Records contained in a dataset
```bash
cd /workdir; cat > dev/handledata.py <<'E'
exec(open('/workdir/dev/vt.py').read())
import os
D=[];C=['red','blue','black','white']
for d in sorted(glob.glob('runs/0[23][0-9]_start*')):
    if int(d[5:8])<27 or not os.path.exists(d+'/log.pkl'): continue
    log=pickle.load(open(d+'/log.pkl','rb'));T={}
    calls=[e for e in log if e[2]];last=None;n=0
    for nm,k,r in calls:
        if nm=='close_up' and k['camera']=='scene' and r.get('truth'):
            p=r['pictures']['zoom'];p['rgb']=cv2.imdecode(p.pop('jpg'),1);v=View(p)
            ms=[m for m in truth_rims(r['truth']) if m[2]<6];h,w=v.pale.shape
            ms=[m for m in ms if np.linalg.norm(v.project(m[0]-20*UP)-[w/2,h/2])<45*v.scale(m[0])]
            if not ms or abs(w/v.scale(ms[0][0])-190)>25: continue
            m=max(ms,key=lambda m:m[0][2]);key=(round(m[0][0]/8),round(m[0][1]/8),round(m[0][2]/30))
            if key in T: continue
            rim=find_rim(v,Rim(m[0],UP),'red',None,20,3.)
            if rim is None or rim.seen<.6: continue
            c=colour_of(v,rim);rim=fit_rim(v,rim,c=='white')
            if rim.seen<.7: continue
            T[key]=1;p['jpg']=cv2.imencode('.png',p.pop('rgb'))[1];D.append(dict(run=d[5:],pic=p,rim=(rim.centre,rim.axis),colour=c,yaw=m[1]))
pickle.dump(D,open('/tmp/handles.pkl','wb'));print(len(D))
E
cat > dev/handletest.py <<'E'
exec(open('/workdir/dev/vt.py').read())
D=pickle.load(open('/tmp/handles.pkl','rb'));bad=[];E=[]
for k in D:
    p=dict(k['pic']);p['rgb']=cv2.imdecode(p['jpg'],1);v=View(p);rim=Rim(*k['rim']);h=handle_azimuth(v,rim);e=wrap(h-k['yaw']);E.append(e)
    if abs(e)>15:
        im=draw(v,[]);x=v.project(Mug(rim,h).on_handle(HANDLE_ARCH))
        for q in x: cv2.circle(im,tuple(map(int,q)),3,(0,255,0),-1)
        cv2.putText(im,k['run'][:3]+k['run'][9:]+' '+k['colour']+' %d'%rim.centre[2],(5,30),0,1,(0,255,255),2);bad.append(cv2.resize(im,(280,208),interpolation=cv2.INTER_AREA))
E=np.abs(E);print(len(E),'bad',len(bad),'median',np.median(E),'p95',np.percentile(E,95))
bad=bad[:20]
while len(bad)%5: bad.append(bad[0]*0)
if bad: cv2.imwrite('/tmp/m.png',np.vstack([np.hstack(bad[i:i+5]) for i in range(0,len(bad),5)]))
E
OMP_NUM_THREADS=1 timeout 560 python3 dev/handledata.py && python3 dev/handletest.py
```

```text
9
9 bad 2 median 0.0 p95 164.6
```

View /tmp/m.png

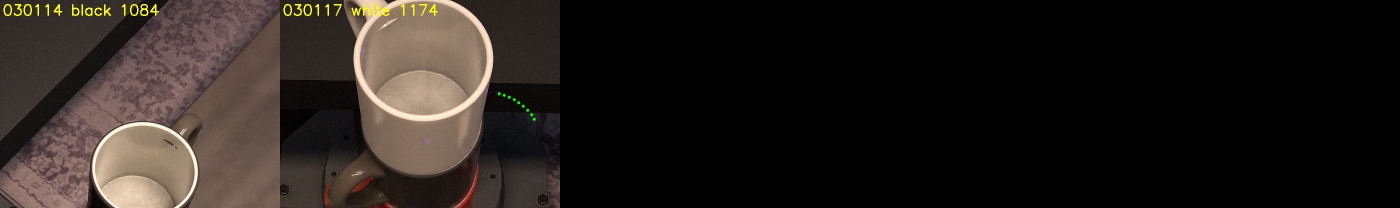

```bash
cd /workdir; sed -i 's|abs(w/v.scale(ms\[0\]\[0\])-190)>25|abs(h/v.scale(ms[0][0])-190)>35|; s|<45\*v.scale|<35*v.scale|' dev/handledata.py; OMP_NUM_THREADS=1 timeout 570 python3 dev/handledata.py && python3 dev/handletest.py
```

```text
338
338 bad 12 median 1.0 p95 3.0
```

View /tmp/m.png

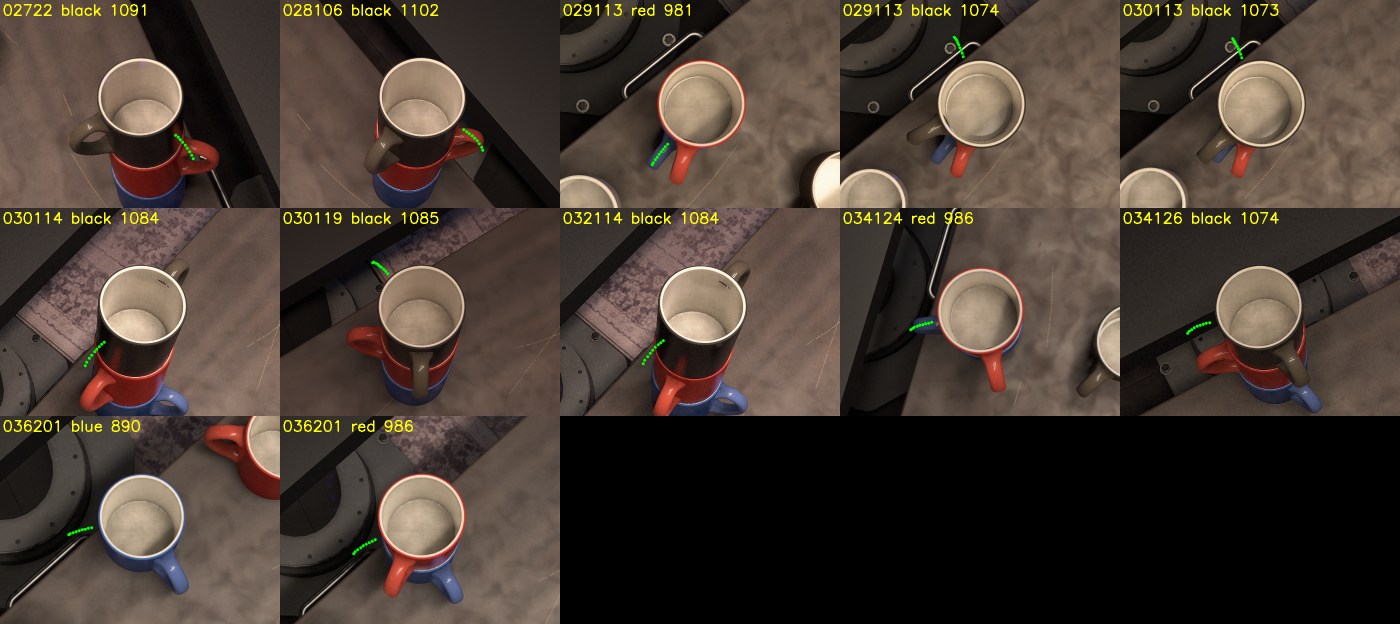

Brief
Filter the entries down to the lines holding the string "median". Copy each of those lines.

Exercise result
E=np.abs(E);print(len(E),'bad',len(bad),'median',np.median(E),'p95',np.percentile(E,95))
9 bad 2 median 0.0 p95 164.6
338 bad 12 median 1.0 p95 3.0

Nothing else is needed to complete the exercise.